Sometimes I just got batted over the head by a cheesy ballad because I worked in a store selling books and Xmas junk and the same song every day delivered in the same way became some sense of order. Sometimes I just heard the hook and loved it but felt I should never say so because it wasn’t ‘cool’. Sometimes it felt cool to be uncool or it was uncool to be cool or, erm, well, you can see how I thought Vanessa Carlton and Michelle Branch was the same person…
So, I sat down the other day and made this playlist. It’s called I Don’t Hate These Songs!
And that’s the gist. That’s it. These are all songs I don’t hate. But maybe you thought I would. And maybe – at some point – I thought I did. It didn’t take me long to assemble this random selection. In twenty minutes or so I had 70 songs and nearly five hours of music. That’s one hell of a car-ride. It might actually be your idea of hell.

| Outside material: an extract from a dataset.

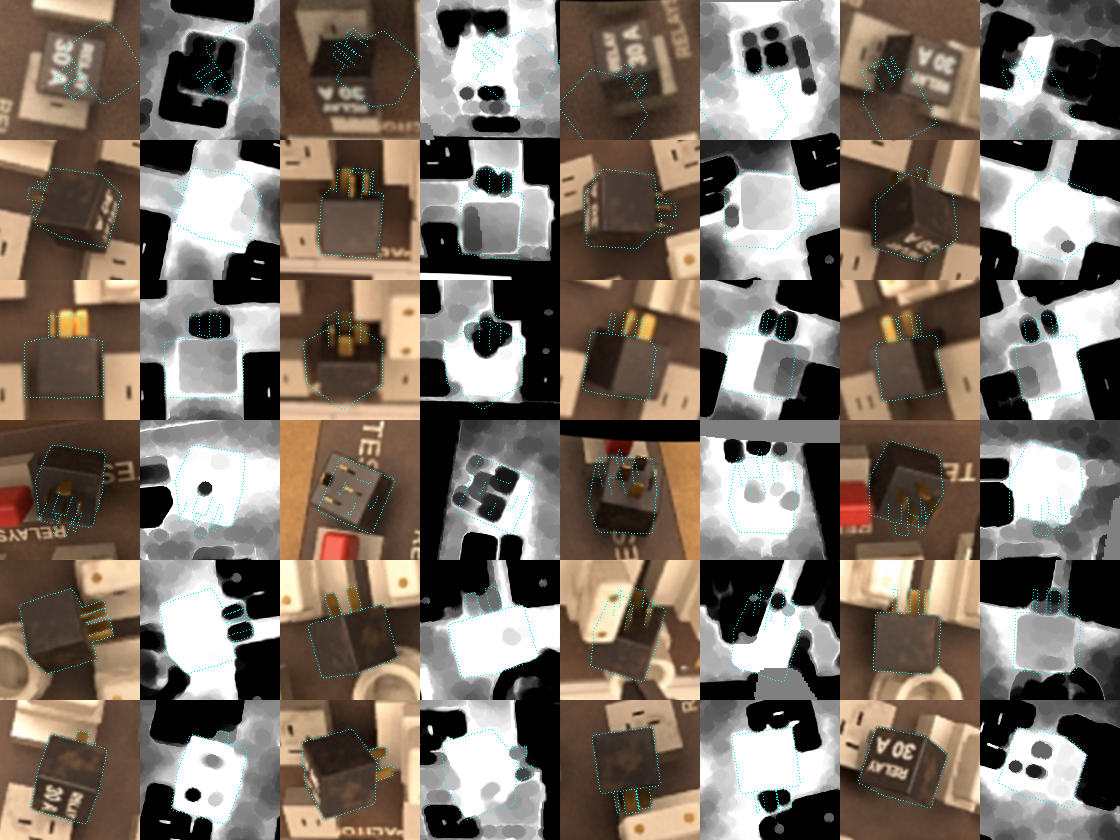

But you should dive in (or drive off) and find out.
It's a separate conversation for another day entirely about how I could nearly-instantly recall 70 songs I like in a guilty-pleasure kinda way.
I thought it was a bit of fun to ‘own’ this stuff, well, own up to it. I mean it’s just music, right?
A wise man once said, “You have to be smart enough to understand the game and dumb enough to think it matters”. (I wince to see that typed out in this context – it makes me worry about many of the days I turned up for that blog across close to a decade, punching those keys like they owed me some money).
But was it even a wise man that said that? You might think it was Eugene McCarthy. I certainly did. But the David Shields book I’ve just finished reading tells me it was Peter Griffin. And so, now I’m questioning everything. And, hey if I started this by talking about Vanessa Carlton I might as well end it by name-checking Peter Griffin.
Anyway, it’s Friday. And in New Zealand that means that this week it’s the start of a very long weekend. So, R.I.P Lizzie. And if you don’t like my I Don’t Hate These Songs! playlist, there’s always Vol. 83 of A Little Something For The Weekend…Sounds Good!
PS: You think Vanessa Carlton was inspired by The Proclaimers – and was also into doing a bit of quick math?
Love this article! I’ll add Ride Wit Me by Nelly to the mix along with many other grubby light weight hip hop songs from 2001/2002 … it was actually a great time for pop music and produced so many songs that I would never have admitted to liking at the time but are still on semi regular rotation. But I want to know Simon- is it ever okay to admit a secret love of the band TOOL? Or is that a step too far? Asking for a friend….
My kids are playing Rick Astley non stop it’s driving me up the wall. I can’t believe how long he’s been going for. Never Ever is a masterpiece ok.